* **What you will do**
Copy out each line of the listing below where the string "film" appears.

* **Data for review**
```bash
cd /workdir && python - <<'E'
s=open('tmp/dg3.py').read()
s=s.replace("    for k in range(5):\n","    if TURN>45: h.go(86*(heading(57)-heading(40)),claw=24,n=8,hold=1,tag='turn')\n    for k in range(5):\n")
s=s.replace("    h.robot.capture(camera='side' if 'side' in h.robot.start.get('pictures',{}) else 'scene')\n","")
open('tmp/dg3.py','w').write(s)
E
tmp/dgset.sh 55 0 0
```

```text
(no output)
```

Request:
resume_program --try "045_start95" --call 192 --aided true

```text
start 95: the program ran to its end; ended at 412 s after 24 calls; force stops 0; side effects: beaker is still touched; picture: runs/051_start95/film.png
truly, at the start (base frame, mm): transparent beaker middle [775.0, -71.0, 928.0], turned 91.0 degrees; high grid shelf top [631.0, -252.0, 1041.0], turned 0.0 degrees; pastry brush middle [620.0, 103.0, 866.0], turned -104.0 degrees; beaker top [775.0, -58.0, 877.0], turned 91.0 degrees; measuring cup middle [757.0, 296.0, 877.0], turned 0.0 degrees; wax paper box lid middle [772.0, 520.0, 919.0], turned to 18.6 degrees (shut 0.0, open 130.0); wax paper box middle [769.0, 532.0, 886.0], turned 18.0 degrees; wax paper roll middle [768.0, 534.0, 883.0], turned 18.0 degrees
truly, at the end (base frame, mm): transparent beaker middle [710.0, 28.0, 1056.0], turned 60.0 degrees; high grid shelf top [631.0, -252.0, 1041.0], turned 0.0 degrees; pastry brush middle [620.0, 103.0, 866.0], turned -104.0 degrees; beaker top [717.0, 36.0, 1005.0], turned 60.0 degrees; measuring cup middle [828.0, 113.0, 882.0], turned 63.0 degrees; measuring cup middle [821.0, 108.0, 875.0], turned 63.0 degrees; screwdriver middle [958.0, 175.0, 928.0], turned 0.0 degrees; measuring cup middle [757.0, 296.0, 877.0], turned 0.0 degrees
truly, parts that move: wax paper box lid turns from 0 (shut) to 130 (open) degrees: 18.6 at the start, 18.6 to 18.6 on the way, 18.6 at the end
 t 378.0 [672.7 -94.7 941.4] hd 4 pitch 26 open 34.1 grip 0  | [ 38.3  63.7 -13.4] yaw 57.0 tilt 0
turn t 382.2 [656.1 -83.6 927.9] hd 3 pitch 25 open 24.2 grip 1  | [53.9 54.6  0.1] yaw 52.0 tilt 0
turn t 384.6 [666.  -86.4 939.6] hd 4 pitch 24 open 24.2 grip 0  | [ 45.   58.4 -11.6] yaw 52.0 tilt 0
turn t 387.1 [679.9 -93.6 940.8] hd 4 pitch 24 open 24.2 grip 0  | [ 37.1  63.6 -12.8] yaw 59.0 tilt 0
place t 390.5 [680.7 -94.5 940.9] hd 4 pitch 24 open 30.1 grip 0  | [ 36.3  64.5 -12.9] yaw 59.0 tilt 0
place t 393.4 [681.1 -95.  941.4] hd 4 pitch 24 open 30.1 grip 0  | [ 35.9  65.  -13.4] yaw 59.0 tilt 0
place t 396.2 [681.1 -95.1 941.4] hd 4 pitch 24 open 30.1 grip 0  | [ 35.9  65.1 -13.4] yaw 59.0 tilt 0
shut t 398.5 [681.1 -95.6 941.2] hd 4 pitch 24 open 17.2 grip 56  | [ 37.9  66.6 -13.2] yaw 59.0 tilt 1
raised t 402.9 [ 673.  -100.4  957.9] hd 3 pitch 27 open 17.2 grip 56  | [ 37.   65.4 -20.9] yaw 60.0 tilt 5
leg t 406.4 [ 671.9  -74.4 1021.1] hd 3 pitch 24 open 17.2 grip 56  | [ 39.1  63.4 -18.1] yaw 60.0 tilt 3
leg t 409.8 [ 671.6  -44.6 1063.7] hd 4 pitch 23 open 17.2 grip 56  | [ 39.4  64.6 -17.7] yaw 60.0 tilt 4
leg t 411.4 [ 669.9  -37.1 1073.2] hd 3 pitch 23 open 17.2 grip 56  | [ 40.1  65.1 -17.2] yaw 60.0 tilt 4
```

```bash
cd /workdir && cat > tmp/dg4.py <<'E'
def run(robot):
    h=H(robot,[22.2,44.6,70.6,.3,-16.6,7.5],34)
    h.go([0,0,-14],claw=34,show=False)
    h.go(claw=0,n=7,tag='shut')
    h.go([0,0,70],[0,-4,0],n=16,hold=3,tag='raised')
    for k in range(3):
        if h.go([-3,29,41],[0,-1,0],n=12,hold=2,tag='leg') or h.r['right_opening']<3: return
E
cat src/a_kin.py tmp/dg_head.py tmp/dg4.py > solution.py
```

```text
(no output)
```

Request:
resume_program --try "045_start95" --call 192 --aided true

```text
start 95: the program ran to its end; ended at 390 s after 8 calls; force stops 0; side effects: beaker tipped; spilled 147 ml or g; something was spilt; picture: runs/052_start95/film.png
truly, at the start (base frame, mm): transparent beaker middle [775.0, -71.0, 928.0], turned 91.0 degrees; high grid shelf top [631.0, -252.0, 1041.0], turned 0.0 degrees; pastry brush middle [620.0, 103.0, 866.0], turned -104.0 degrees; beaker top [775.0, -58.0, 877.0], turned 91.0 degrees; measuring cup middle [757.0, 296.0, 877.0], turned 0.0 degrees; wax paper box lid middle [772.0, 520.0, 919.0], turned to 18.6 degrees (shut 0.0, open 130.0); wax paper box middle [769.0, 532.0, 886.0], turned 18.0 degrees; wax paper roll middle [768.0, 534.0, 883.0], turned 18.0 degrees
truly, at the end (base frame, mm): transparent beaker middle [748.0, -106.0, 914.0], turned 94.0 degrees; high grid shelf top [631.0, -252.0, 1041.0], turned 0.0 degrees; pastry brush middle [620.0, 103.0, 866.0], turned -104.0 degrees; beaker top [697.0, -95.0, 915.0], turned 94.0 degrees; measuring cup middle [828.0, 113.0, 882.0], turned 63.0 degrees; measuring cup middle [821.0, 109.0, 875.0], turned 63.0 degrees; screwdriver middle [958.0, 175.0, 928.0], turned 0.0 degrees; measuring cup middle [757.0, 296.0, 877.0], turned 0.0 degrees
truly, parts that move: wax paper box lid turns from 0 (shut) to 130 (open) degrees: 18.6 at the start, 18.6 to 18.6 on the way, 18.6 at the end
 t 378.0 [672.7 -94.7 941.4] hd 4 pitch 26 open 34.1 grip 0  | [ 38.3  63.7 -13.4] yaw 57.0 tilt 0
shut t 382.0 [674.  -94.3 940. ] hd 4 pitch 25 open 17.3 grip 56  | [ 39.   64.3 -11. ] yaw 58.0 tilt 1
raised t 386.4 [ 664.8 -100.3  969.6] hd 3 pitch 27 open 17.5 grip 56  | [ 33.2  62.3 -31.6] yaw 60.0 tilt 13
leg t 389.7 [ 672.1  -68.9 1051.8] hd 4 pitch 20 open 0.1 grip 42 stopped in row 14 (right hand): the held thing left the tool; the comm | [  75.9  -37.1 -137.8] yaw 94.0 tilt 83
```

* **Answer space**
start 95: the program ran to its end; ended at 412 s after 24 calls; force stops 0; side effects: beaker is still touched; picture: runs/051_start95/film.png
start 95: the program ran to its end; ended at 390 s after 8 calls; force stops 0; side effects: beaker tipped; spilled 147 ml or g; something was spilt; picture: runs/052_start95/film.png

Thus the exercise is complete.